= Hilgrove Clement Nicolle =

British civil servant

Hilgrove Clement Nicolle (19 July 1855 – 11 December 1908) was a British civil servant, who served as the Auditor General of Cyprus (1883-1889), the Auditor for Hong Kong (1890-1904), and the Treasurer of Ceylon (1904-1908).

Hilgrove Clement Nicolle was born on 19 July 1855 in Saint Helier, Jersey, the seventh child and fourth son of Josué Manger Nicolle (1810-1886) and Harriet Beresford née Nicolson (1817-1898), the daughter of Major Gideon Nicolson. Along with his siblings Nicolle attended Victoria College, Jersey.

He started his career working for the London and Westminster Bank in London. In February 1880 he joined the Foreign Office, and was appointed an assistant auditor at British Cyprus. He served three years before being promoted to Auditor General of Cyprus. Between 1886 and 1889 he also served as the British delegate of Evkaf. Evkaf is an Islamic foundation created to administer properties donated under Islamic law. In addition during his tenure in Cyprus he was also the mayor of Nicosia.

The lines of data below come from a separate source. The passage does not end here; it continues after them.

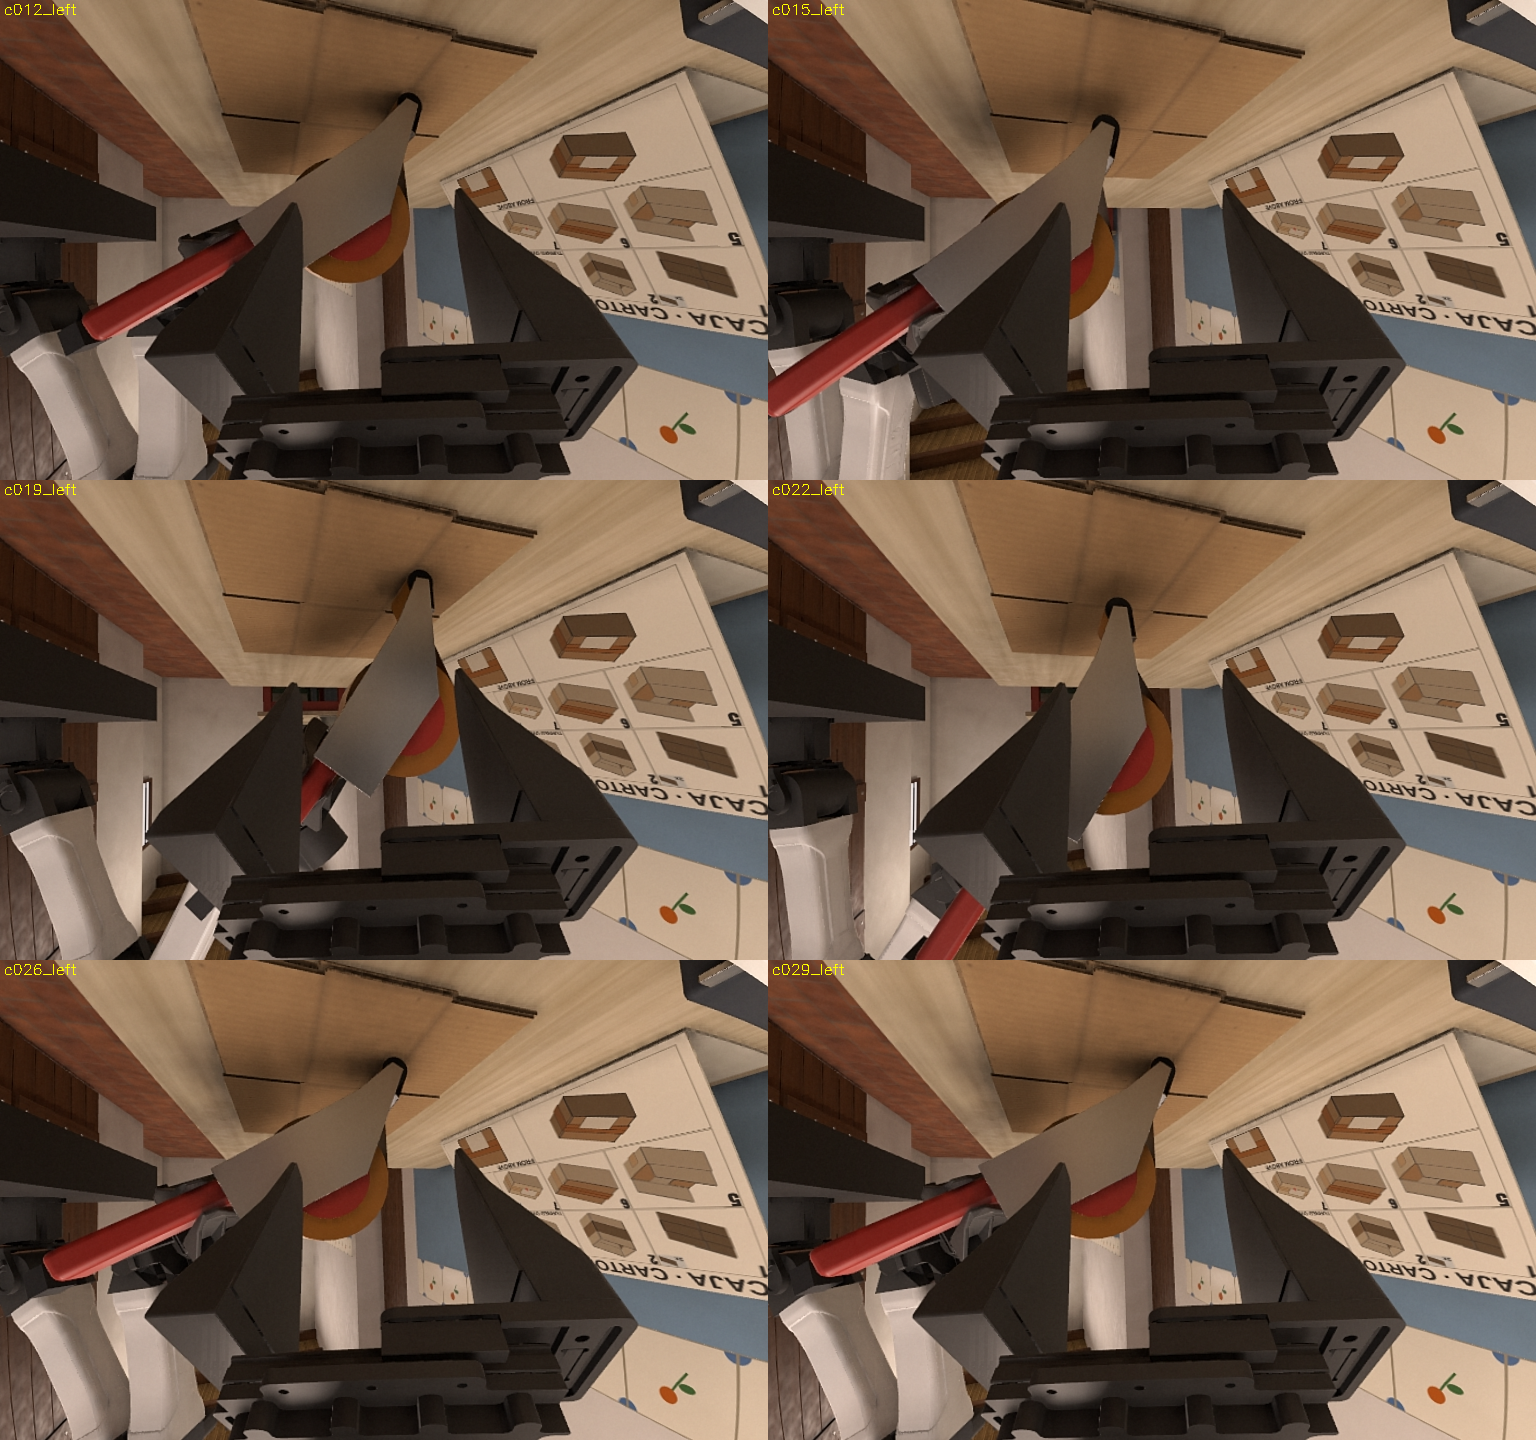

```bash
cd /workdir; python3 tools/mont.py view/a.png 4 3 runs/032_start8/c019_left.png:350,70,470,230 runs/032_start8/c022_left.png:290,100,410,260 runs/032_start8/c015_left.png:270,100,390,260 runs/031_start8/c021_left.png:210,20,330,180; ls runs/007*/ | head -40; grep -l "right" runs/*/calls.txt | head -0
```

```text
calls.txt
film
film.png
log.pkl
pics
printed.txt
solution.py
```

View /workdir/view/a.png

In January 1890 he was appointed as the Auditor for Hong Kong. In 1894 he was called upon to assist combating the plague in Victoria, Hong Kong and for his service he was awarded a gold medal by the government. In March 1900 he was appointed to the Legislative Council of Hong Kong.

In February 1904 he was transferred to British Ceylon by the Secretary of State to investigate into the system of public accounts in the colony, which led to his appointment as Treasurer of Ceylon and Commissioner of Stamps on 6 September that year.

Nicolle died on 11 December 1908 in Colombo of typhoid.